Kahrhoff v. Kohl

Shanahan, J.,

dissenting.

Before and after the collision Kohl’s car was in good mechanical condition. Never had there been any malfunction of the accelerator of Kohl’s 1976 Chevrolet with 55,000 miles. Yet, inexplicably, the car’s “footfeed by itself went down,” causing Kohl’s automobile to burst through the window of a beauty shop and travel “up to the driers.” Proper function of the footfeed-accelerator was immediately restored by some unknown and unmentioned means, however, as moments later Kohl backed her car out of the beauty shop, away from the dryer where Kahrhoff had been seated, and experienced no difficulty in backing her car to a site where she encountered a police officer who “was there right as soon as I got stopped.”

Nebraska has had a' long-standing rule consisting of conjunctive duties: a motorist must keep a lookout for objects in plain view and operate a motor vehicle in such a manner to avoid colliding with an object within the operator’s range of vision. Failure to fulfill such requirement was negligence as a matter of law. See O'Conner v. Kientz, 184 Neb. 554, 168 N.W.2d 703 (1969). See, also, Newkirk v. Kovanda, 184 Neb. 127, 165 N.W.2d 576 (1969).

“The basis of the foregoing general rule is that the driver of an automobile is legally and mandatorily obligated to keep such a lookout that he can see what is plainly visible before him and to operate his automobile in such a manner that he can stop it and avoid collision with any object in front of him.”

(Emphasis supplied.) Stanley v. Ebmeier, 166 Neb. 716, 729, 90 *747N.W.2d 290, 298 (1958).

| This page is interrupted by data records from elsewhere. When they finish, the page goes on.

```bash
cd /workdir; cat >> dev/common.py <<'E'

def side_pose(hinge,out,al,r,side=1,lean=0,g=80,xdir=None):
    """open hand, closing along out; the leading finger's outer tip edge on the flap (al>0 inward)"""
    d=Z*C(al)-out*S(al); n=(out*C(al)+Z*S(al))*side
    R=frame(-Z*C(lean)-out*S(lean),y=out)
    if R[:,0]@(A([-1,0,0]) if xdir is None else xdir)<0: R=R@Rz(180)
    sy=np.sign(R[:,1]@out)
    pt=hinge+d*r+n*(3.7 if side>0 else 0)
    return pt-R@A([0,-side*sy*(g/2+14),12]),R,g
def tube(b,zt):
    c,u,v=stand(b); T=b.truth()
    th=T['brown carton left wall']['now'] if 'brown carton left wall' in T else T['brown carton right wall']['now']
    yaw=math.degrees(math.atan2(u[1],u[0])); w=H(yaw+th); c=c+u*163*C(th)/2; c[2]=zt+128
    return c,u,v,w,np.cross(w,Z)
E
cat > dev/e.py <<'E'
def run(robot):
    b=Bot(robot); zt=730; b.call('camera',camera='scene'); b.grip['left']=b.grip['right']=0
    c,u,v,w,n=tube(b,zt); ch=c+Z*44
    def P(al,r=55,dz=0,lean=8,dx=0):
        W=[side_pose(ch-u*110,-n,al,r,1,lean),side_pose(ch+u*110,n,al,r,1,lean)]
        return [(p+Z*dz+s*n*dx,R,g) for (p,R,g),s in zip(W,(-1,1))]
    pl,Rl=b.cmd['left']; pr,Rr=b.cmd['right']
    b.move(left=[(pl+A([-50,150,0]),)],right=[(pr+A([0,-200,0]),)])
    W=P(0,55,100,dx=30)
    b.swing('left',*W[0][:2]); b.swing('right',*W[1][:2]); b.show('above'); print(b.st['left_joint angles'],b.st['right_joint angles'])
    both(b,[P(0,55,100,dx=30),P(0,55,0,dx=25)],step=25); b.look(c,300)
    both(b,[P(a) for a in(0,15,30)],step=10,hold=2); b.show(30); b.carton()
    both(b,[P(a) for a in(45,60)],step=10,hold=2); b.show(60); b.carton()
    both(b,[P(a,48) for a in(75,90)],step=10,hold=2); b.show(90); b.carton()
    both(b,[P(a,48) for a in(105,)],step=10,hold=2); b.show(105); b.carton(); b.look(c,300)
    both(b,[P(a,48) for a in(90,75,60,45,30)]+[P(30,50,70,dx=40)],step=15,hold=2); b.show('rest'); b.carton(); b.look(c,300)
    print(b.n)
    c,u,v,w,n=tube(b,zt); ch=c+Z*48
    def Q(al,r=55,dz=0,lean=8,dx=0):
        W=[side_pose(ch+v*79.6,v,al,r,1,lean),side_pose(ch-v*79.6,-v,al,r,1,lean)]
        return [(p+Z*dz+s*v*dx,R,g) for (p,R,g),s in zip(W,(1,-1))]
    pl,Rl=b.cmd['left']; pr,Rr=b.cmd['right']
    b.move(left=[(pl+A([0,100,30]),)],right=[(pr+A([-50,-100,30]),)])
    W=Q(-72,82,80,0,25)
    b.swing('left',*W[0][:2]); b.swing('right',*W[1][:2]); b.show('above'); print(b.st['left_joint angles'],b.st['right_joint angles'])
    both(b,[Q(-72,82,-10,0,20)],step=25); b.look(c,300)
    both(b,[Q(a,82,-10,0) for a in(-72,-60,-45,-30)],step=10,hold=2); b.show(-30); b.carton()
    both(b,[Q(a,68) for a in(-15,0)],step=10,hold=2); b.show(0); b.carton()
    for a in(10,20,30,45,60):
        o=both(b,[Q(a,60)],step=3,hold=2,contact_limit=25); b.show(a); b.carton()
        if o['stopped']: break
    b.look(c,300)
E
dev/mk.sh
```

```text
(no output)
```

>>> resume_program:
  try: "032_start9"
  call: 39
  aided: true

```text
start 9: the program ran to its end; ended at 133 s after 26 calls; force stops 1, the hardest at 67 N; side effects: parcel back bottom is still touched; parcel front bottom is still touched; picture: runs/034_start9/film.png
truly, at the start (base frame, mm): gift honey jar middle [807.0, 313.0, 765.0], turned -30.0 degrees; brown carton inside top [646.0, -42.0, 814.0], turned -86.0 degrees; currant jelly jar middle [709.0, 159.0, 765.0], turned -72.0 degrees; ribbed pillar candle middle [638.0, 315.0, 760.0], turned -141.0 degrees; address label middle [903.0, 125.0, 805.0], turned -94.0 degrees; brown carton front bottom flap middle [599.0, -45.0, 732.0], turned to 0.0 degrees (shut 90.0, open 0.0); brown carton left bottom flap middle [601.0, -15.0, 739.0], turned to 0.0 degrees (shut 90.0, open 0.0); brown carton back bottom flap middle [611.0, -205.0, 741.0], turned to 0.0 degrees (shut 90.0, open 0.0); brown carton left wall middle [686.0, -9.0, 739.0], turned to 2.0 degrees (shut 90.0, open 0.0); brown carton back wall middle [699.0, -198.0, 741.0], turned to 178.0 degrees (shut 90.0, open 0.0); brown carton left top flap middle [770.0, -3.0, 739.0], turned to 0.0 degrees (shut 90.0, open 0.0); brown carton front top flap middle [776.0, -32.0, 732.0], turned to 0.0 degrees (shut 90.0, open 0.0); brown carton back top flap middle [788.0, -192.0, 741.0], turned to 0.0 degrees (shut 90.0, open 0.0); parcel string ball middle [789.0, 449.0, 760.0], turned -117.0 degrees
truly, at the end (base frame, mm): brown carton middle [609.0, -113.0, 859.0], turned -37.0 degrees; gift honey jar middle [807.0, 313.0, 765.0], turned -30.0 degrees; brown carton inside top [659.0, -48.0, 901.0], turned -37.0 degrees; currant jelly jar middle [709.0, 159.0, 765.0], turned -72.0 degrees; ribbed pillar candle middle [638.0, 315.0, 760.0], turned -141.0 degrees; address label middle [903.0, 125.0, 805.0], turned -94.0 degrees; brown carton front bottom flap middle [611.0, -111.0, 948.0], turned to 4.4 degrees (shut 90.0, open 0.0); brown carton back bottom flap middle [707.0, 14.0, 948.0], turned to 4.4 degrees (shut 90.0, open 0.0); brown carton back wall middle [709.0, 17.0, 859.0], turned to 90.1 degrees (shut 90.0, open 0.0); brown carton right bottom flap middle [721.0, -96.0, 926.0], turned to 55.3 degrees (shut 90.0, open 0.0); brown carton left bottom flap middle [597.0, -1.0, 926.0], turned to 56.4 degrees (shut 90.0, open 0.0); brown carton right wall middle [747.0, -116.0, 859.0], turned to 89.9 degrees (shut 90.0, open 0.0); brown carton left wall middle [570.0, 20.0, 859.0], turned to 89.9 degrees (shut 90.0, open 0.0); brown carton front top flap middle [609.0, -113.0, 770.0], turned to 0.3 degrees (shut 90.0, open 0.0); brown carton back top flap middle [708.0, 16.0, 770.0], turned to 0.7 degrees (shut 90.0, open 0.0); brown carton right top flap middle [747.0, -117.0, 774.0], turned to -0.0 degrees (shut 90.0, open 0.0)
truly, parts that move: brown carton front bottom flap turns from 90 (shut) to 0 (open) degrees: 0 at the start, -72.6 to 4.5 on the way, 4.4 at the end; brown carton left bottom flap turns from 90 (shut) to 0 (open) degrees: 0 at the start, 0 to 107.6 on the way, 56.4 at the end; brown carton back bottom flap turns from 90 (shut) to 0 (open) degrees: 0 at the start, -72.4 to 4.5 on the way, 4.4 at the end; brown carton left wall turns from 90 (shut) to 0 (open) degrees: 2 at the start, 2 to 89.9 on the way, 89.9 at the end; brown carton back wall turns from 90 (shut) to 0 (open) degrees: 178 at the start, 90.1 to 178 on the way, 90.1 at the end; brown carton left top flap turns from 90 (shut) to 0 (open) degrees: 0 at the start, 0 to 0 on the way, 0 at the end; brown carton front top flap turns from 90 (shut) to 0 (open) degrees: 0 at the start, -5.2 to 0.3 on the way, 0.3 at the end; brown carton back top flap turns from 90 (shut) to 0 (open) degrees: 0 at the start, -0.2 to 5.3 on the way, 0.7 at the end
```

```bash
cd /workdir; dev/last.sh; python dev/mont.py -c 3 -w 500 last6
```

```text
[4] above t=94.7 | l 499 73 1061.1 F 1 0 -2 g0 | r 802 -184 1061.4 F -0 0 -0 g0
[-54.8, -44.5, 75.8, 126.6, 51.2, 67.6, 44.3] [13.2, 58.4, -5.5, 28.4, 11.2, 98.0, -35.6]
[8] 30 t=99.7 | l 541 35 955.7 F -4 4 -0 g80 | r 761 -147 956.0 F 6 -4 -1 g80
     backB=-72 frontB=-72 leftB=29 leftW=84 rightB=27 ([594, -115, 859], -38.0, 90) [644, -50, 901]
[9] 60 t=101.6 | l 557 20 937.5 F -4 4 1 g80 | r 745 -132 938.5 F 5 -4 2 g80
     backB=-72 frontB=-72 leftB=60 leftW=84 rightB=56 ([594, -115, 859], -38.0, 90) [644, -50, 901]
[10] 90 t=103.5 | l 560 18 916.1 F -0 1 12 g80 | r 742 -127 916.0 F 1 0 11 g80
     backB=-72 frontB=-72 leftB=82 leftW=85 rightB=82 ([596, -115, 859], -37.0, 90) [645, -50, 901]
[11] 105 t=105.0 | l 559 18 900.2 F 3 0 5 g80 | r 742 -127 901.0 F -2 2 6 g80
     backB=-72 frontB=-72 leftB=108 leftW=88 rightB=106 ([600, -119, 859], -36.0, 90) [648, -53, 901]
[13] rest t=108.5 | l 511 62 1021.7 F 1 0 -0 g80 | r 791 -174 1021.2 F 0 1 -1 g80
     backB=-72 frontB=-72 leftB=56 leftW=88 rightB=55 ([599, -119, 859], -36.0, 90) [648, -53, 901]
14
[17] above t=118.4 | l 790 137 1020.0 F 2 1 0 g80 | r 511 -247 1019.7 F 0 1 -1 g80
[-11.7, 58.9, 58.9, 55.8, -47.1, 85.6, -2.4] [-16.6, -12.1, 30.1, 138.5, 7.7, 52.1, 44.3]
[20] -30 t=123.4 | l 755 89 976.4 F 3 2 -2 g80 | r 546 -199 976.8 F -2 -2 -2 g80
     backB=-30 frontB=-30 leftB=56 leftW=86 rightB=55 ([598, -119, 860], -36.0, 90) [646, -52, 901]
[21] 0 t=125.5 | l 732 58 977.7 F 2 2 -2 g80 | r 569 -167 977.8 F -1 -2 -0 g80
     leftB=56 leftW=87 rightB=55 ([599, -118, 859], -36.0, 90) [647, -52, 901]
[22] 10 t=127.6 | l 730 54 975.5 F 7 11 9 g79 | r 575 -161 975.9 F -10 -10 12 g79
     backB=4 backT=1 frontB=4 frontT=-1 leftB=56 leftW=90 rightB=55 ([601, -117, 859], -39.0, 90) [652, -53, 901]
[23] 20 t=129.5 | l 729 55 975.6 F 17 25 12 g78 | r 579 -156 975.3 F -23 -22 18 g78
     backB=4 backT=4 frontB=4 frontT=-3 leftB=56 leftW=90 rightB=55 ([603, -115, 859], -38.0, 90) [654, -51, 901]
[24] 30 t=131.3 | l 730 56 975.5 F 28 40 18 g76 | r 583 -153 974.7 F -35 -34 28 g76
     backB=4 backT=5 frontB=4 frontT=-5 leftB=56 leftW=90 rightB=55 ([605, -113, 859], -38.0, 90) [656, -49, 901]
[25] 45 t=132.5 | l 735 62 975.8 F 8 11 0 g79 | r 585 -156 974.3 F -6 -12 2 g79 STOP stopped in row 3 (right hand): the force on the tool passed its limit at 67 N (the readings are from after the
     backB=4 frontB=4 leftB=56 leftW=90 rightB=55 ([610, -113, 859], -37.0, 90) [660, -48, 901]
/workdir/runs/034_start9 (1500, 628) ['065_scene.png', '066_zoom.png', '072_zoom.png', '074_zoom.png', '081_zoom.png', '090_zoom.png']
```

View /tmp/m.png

When the dual duties of Nebraska’s lookout-control rule are applied in this case, vehicular malfunction is essential to the majority’s position. A postaccident inspection disclosed that the brakes on Kohl’s car were “all right.” Nothing indicated that the brakes were inadequate to halt the automobile or overcome the engine’s action. Further, there was no competent evidence of accelerator malfunction in Kohl’s car. Even the indefinite testimony about an absent “little cog” causing the accelerator to “stick” sheds no light on the cause of the accelerator’s self-activation increasing the car’s speed from 5 or 10 miles per hour to an unspecified speed at impact. Nevertheless, according to the majority, existence of accelerator malfunction is established by a pseudosyllogism: Kohl says so; therefore, it is. Thus, Kohl’s uncorroborated statement about the self-activated accelerator is elevated to the stature of sufficient proof of an unforeseeable malfunction requiring Kohl’s reactive efforts in addition to applying brakes to stop her automobile such as, the majority surmises, “turning off the racing engine or shifting the automobile out of gear.” In reality, the rather ordinary and basic measure of applying appropriate pressure on the pedal for properly functioning brakes was all the situation demanded. Evaluating reasonableness of responsive action to a malfunctioning accelerator, where there was no competent evidence of a malfunction or any additional preventive efforts taken by Kohl, injects an illusory issue as the result of a phantom fact. Discrediting or disproving what has not occurred may be somewhat difficult.

In automotive annals the phenomenon of the self-activated accelerator on Kohl’s car will mystify mechanics for years to come, perhaps forever. In the meantime, in Nebraska’s automobile negligence law, the more fantastic and imaginative a motorist’s excuse for not avoiding a collision with an observed or observable object, the less mandatory the duty regarding plain view and control.

Kohl was negligent as a matter of law in operating her automobile, and a directed verdict in favor of Kahrhoff on the issue of liability was required under the circumstances. The district court’s action in this regard should have been affirmed.